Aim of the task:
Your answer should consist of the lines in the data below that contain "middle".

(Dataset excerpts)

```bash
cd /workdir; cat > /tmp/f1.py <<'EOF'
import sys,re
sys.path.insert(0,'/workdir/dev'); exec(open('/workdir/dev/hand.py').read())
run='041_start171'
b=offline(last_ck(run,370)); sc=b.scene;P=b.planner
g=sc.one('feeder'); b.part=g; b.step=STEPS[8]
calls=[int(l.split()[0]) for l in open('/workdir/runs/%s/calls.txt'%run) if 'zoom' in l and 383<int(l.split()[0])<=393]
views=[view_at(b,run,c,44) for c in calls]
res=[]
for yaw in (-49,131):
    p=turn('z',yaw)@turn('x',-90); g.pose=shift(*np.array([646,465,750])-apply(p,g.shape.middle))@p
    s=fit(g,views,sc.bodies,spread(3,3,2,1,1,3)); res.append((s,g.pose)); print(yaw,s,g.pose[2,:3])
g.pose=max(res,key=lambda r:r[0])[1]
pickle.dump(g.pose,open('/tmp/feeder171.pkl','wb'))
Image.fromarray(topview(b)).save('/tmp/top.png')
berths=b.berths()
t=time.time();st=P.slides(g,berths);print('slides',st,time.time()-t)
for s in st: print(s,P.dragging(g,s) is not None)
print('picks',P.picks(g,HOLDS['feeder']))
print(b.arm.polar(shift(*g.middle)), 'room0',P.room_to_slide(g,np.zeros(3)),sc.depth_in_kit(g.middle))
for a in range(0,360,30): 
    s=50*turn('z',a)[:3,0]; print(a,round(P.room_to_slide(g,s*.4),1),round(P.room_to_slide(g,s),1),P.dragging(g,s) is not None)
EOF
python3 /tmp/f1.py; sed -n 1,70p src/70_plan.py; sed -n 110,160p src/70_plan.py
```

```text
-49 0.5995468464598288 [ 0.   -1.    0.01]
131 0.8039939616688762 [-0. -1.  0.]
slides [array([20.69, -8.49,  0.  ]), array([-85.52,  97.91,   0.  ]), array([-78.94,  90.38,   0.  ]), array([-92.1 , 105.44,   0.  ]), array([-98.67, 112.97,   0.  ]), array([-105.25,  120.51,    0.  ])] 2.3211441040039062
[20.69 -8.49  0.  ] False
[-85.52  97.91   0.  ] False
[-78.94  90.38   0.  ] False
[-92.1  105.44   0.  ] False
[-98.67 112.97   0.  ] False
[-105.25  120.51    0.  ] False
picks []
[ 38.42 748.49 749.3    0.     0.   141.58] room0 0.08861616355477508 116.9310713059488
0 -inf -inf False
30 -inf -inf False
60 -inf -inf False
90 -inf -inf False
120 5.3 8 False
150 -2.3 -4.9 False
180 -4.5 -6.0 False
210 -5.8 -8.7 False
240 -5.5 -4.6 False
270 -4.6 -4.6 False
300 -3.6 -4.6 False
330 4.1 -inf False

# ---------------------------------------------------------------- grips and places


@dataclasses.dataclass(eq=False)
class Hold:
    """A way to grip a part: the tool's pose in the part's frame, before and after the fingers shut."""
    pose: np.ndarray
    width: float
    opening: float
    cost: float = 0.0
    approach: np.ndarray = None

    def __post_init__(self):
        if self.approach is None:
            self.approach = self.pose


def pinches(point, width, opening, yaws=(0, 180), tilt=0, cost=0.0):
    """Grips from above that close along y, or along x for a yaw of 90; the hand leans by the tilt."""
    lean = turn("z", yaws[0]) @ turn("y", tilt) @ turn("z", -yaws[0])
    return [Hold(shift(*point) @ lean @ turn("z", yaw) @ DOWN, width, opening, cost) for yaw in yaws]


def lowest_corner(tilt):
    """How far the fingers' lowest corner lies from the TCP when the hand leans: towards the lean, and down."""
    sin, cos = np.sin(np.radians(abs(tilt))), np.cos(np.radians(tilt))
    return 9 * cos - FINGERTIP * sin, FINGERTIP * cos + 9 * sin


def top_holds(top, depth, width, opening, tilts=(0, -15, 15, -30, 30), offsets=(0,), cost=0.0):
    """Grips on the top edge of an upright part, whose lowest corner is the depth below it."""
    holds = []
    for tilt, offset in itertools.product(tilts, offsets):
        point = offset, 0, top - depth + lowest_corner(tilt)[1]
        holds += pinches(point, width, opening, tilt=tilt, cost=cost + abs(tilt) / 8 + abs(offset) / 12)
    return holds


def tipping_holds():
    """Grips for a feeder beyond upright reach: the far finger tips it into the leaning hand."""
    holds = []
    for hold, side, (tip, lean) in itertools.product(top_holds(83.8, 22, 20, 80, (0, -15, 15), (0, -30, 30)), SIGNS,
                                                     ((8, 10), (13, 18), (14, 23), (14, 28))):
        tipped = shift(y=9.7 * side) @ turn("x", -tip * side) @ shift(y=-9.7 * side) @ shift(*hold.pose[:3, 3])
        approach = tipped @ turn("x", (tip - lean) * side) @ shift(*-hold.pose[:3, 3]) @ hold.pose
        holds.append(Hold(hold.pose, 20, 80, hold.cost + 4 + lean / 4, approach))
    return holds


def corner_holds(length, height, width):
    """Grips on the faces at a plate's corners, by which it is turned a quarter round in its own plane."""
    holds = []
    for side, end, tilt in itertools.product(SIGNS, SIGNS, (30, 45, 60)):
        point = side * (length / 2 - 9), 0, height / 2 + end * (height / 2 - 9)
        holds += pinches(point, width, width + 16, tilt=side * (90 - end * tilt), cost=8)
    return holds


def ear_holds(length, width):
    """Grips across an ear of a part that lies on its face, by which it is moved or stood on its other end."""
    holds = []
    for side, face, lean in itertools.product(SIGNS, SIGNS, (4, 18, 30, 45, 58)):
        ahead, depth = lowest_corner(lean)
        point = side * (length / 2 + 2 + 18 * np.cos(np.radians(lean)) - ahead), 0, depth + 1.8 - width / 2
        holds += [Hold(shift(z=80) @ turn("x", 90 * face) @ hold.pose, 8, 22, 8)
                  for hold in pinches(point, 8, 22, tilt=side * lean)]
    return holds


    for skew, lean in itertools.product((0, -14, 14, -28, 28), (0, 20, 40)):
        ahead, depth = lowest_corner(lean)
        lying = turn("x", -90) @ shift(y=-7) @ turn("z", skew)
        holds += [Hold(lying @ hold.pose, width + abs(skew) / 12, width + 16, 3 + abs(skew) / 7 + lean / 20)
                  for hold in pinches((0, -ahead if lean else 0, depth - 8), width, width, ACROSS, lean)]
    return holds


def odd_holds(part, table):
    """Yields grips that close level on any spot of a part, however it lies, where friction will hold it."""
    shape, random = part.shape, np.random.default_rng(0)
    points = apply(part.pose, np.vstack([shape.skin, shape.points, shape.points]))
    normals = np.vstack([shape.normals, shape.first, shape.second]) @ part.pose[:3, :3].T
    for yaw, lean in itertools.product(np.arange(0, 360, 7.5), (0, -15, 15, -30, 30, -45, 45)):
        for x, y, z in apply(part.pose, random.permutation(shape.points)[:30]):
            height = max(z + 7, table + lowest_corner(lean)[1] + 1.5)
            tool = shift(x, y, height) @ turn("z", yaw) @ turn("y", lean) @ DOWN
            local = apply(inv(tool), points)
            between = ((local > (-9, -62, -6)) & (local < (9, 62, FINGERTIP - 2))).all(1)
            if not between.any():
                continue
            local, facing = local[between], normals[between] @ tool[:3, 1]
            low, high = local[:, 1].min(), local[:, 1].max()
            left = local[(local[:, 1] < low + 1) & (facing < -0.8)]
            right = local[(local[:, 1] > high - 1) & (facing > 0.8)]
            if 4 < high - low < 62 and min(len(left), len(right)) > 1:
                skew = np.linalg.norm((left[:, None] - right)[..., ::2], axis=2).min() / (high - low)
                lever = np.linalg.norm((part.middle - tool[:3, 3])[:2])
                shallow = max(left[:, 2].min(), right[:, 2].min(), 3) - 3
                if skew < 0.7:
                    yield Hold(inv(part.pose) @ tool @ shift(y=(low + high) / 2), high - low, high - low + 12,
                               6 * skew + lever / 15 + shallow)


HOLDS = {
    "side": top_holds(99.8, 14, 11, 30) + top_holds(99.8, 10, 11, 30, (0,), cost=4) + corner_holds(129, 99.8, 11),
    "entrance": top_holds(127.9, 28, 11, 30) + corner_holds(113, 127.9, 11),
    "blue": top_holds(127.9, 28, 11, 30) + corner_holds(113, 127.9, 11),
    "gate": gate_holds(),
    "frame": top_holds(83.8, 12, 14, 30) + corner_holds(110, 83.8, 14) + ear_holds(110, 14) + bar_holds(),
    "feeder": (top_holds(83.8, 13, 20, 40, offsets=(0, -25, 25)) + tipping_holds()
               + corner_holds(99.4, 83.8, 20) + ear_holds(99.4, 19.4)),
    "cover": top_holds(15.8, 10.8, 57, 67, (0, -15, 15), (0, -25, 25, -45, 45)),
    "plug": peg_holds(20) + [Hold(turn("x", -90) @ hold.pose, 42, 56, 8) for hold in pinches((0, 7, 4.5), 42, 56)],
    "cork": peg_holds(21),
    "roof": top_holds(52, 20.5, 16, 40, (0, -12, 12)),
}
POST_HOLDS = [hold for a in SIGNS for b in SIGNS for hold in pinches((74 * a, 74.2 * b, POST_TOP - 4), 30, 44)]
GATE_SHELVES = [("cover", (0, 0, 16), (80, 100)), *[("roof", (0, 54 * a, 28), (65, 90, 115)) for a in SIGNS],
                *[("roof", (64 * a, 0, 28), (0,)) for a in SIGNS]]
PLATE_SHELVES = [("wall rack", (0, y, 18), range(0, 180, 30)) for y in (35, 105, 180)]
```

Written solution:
    p=turn('z',yaw)@turn('x',-90); g.pose=shift(*np.array([646,465,750])-apply(p,g.shape.middle))@p
print(b.arm.polar(shift(*g.middle)), 'room0',P.room_to_slide(g,np.zeros(3)),sc.depth_in_kit(g.middle))
                lever = np.linalg.norm((part.middle - tool[:3, 3])[:2])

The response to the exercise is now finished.